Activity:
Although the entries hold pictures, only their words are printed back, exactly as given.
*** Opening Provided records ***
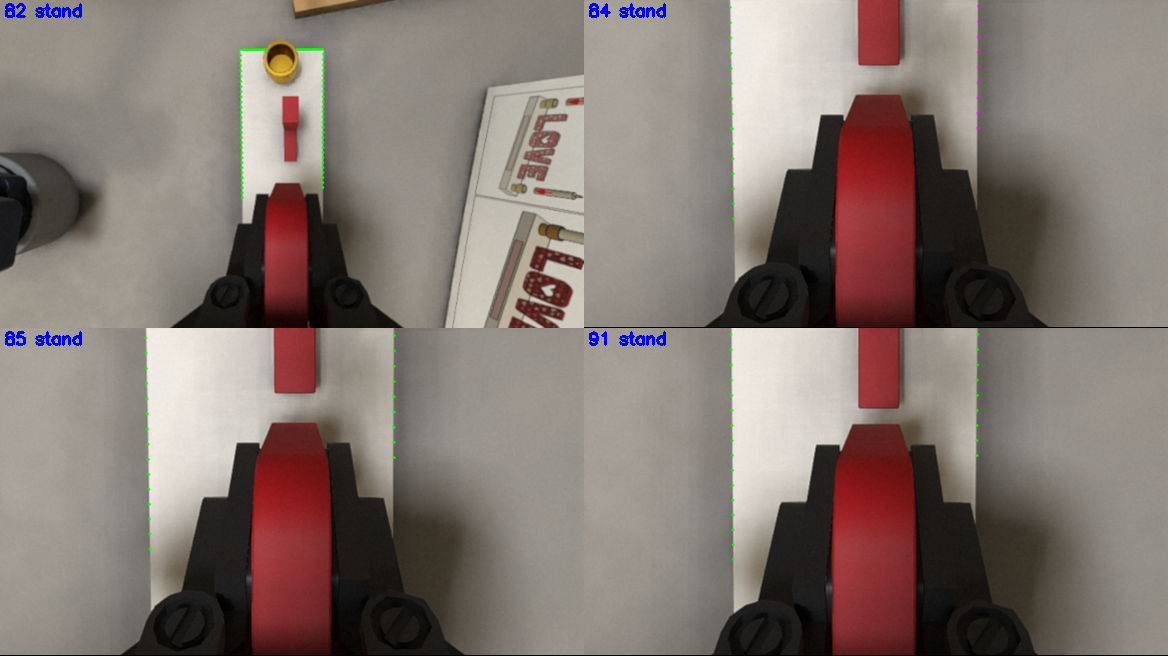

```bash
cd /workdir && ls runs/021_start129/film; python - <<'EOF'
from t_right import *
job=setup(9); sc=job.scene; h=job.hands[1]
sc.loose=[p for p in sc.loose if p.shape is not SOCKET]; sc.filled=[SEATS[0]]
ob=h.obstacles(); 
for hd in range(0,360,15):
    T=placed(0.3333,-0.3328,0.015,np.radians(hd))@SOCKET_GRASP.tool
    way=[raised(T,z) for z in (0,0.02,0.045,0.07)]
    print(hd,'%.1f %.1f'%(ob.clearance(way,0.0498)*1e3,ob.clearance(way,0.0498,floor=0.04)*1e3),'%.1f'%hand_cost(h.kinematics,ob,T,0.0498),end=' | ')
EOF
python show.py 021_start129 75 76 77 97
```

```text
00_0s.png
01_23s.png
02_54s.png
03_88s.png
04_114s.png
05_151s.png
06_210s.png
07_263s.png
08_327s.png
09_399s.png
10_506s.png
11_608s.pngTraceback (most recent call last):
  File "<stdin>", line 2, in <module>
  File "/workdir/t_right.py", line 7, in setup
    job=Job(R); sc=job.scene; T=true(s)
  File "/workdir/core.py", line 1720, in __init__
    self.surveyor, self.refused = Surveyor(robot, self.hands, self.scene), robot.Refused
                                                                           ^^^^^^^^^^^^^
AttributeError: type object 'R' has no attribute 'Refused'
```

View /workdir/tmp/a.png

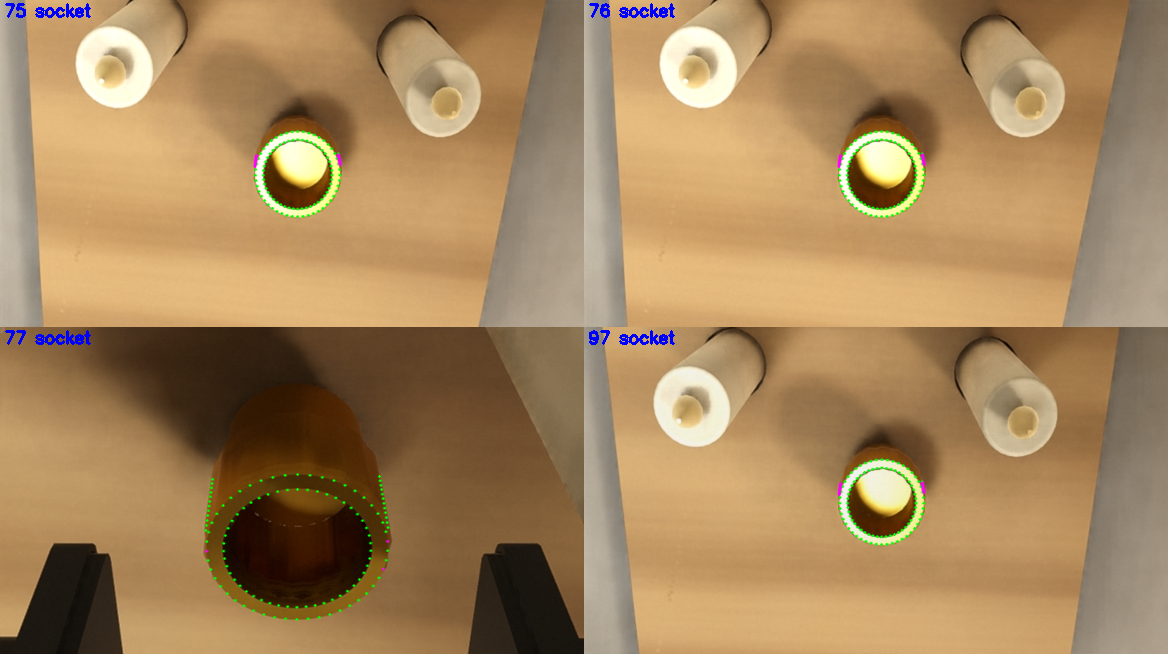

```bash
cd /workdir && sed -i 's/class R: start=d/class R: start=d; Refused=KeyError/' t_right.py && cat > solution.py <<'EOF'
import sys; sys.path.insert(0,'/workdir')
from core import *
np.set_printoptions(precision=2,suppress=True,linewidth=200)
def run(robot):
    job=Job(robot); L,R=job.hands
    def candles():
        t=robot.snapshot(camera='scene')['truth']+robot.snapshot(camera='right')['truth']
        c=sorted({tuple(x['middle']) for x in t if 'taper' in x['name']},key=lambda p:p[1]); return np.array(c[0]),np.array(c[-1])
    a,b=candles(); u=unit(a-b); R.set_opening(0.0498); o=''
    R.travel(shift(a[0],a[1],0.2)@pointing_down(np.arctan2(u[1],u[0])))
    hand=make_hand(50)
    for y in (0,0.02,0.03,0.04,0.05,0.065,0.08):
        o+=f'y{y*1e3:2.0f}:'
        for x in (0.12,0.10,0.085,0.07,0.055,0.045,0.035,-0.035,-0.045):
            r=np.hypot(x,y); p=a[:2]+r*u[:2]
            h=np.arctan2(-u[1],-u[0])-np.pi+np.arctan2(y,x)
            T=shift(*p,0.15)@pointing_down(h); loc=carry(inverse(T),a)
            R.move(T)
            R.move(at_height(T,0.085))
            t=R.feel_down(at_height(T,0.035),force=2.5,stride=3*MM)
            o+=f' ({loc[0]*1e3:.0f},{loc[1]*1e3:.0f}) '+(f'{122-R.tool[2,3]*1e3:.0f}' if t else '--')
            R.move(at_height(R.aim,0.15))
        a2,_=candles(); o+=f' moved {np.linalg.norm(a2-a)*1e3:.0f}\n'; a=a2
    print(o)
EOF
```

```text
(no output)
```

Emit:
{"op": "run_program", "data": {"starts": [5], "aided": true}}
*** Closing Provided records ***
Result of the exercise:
```bash
cd /workdir && ls runs/021_start129/film; python - <<'EOF'
from t_right import *
job=setup(9); sc=job.scene; h=job.hands[1]
sc.loose=[p for p in sc.loose if p.shape is not SOCKET]; sc.filled=[SEATS[0]]
ob=h.obstacles(); 
for hd in range(0,360,15):
    T=placed(0.3333,-0.3328,0.015,np.radians(hd))@SOCKET_GRASP.tool
    way=[raised(T,z) for z in (0,0.02,0.045,0.07)]
    print(hd,'%.1f %.1f'%(ob.clearance(way,0.0498)*1e3,ob.clearance(way,0.0498,floor=0.04)*1e3),'%.1f'%hand_cost(h.kinematics,ob,T,0.0498),end=' | ')
EOF
python show.py 021_start129 75 76 77 97
```

```text
00_0s.png
01_23s.png
02_54s.png
03_88s.png
04_114s.png
05_151s.png
06_210s.png
07_263s.png
08_327s.png
09_399s.png
10_506s.png
11_608s.pngTraceback (most recent call last):
  File "<stdin>", line 2, in <module>
  File "/workdir/t_right.py", line 7, in setup
    job=Job(R); sc=job.scene; T=true(s)
  File "/workdir/core.py", line 1720, in __init__
    self.surveyor, self.refused = Surveyor(robot, self.hands, self.scene), robot.Refused
                                                                           ^^^^^^^^^^^^^
AttributeError: type object 'R' has no attribute 'Refused'
```

View /workdir/tmp/a.png


```bash
cd /workdir && sed -i 's/class R: start=d/class R: start=d; Refused=KeyError/' t_right.py && cat > solution.py <<'EOF'
import sys; sys.path.insert(0,'/workdir')
from core import *
np.set_printoptions(precision=2,suppress=True,linewidth=200)
def run(robot):
    job=Job(robot); L,R=job.hands
    def candles():
        t=robot.snapshot(camera='scene')['truth']+robot.snapshot(camera='right')['truth']
        c=sorted({tuple(x['middle']) for x in t if 'taper' in x['name']},key=lambda p:p[1]); return np.array(c[0]),np.array(c[-1])
    a,b=candles(); u=unit(a-b); R.set_opening(0.0498); o=''
    R.travel(shift(a[0],a[1],0.2)@pointing_down(np.arctan2(u[1],u[0])))
    hand=make_hand(50)
    for y in (0,0.02,0.03,0.04,0.05,0.065,0.08):
        o+=f'y{y*1e3:2.0f}:'
        for x in (0.12,0.10,0.085,0.07,0.055,0.045,0.035,-0.035,-0.045):
            r=np.hypot(x,y); p=a[:2]+r*u[:2]
            h=np.arctan2(-u[1],-u[0])-np.pi+np.arctan2(y,x)
            T=shift(*p,0.15)@pointing_down(h); loc=carry(inverse(T),a)
            R.move(T)
            R.move(at_height(T,0.085))
            t=R.feel_down(at_height(T,0.035),force=2.5,stride=3*MM)
            o+=f' ({loc[0]*1e3:.0f},{loc[1]*1e3:.0f}) '+(f'{122-R.tool[2,3]*1e3:.0f}' if t else '--')
            R.move(at_height(R.aim,0.15))
        a2,_=candles(); o+=f' moved {np.linalg.norm(a2-a)*1e3:.0f}\n'; a=a2
    print(o)
EOF
```

```text
(no output)
```

Emit:
{"op": "run_program", "data": {"starts": [5], "aided": true}}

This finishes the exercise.